USDA chart; graph represents weekly rates, averaged over the three weeks preceding the dates at the bottom. "Micropolitan" includes adjacent rural counties when inter-county commuting in substantial. Click on the image to enlarge it.

The U.S. Department of Agriculture's Economic Research Service has released the 2020 edition of its Rural America at a Glance report, a summary of broad rural trends in population, employment, poverty and income. This year's edition focuses on recent economic and demographic conditions in rural areas resulting from the Covid-19 pandemic and the ensuing recession.

At 1 p.m. ET today, ERS economist Elizabeth Dobbs will host a free, one-hour webinar to go over the report's findings. Click here for more information about the webinar or to register.

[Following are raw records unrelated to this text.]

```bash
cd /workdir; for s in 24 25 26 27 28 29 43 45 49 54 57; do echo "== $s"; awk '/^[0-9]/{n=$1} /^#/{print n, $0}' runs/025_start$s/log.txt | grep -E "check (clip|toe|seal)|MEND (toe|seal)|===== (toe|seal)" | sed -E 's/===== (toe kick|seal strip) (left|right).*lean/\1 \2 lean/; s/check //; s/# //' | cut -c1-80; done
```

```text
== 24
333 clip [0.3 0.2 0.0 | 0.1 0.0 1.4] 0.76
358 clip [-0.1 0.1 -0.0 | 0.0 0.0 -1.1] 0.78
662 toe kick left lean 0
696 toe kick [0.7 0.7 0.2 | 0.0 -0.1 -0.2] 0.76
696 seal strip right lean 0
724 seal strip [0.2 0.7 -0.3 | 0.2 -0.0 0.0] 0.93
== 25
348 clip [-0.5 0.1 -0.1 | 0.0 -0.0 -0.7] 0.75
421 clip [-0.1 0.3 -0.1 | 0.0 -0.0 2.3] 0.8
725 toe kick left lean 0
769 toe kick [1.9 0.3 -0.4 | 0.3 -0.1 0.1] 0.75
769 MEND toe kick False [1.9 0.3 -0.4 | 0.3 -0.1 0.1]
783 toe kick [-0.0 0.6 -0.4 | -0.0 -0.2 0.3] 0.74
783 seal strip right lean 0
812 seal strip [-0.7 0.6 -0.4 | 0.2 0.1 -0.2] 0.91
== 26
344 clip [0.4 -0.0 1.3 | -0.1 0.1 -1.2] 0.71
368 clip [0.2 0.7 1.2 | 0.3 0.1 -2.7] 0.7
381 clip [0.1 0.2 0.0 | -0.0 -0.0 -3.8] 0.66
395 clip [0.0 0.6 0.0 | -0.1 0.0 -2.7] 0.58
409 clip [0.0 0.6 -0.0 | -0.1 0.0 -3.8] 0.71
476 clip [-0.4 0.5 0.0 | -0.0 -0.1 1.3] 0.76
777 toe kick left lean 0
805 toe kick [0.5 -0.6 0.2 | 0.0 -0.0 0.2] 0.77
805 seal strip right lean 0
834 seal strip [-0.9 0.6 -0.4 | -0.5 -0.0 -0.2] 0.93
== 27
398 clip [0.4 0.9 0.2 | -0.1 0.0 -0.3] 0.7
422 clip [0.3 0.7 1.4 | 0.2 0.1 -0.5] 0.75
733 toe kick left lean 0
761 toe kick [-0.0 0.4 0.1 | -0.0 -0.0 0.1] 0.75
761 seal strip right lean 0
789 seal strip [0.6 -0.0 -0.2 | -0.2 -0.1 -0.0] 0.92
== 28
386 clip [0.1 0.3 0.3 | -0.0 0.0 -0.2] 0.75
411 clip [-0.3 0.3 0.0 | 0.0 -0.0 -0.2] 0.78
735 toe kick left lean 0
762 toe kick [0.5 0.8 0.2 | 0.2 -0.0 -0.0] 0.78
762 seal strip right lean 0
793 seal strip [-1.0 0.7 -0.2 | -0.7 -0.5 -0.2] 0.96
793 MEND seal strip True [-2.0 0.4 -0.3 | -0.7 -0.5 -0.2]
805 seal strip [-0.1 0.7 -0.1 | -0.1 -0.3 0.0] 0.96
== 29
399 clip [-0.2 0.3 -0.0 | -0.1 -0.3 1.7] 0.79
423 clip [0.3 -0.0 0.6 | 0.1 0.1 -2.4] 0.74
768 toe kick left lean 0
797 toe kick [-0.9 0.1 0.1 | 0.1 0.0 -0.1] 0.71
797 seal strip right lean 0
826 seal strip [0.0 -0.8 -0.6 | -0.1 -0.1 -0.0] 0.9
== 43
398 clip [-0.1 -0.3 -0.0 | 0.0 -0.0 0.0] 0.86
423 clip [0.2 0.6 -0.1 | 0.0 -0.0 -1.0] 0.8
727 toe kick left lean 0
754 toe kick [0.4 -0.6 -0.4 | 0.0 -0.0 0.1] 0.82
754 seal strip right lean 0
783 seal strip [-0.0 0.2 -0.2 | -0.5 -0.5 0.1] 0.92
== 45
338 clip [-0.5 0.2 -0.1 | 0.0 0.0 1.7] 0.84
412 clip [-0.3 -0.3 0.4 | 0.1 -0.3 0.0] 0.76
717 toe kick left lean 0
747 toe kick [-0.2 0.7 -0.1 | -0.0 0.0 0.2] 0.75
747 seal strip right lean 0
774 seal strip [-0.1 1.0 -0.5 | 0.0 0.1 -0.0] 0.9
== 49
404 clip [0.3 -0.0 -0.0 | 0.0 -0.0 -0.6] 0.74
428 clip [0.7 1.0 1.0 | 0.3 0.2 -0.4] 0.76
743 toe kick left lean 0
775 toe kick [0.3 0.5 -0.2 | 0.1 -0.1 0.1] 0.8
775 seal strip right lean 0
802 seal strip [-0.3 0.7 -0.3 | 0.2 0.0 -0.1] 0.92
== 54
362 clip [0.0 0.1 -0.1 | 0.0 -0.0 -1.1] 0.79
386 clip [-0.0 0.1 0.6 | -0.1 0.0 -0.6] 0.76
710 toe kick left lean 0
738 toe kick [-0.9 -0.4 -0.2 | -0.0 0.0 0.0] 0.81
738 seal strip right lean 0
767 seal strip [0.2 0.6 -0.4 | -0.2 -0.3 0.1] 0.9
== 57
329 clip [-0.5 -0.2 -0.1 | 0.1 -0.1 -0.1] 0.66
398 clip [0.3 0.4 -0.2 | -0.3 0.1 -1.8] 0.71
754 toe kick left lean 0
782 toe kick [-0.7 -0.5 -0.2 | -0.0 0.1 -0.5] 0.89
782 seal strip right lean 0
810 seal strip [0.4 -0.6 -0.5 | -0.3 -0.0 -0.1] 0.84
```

Here are some of the general, topline findings from the report:

  • The U.S. population in counties outside metropolitan areas was 46.1 million in July 2019, essentially unchanged from 46.2 million in 2010.
  • The rural population grew by 0.02% between 2018 and 2019, a small increase after six previous years of population decline, but well below the urban increase of 0.6%. 
  • Rural counties added jobs every year during the past decade but at less than half the rate of urban counties during most years, including 2018-19 (0.6 percent growth in rural counties compared with 1.4 percent growth in urban counties).
  • Rural poverty rates dropped from a 2013 rate of 18.4% to 16.1% in 2018, still well above the urban rate of 12.6%.
And here are some of the major findings related to the coronavirus pandemic:
  • The rural share of cases and deaths increased markedly during the fall. Rural areas have 14% of the population but accounted for 27% of Covid-19 deaths during the last three weeks of October. Rural residents are more likely to be older, have underlying health issues, live further away from hospitals, an are less likely to have health insurance.
  • In March and April, the pandemic drove U.S. unemployment rates to levels not seen since the 1930s. Rural unemployment peaked at 13.6% in mid-April, which was 1 point lower than in metro areas, and fell to 6.0% by mid-September.
  • The spread of the pandemic across rural America varied according to different areas' dominant economic sectors. In rural counties with a high proportion of jobs in meatpacking operations, for example, Covid-19 cases peaked at the end of April at nearly 50 per 100,000 population, compared with roughly 5 per 100,000 in other rural counties.
  • The first "flare-up" of coronavirus infections in the spring happened mostly in urban areas; the second, in August, hit rural and urban areas, and the third, which began in late October, disproportionately hit rural areas.
  • Rural residents in the Great Plains and Mountain West are particularly likely to live far from a hospital with an intensive-care unit.
  • Before the pandemic, rural unemployment had been declining for a decade, reaching 2.5% in September 2019. But rural unemployment hit 13.6% in mid-April 2020, well above the 2010 peak of 11.5% following the Great Recession.
  • Rural unemployment rates in 2020 were highest in counties whose economies depended on mining and lowest in counties that depended on farming.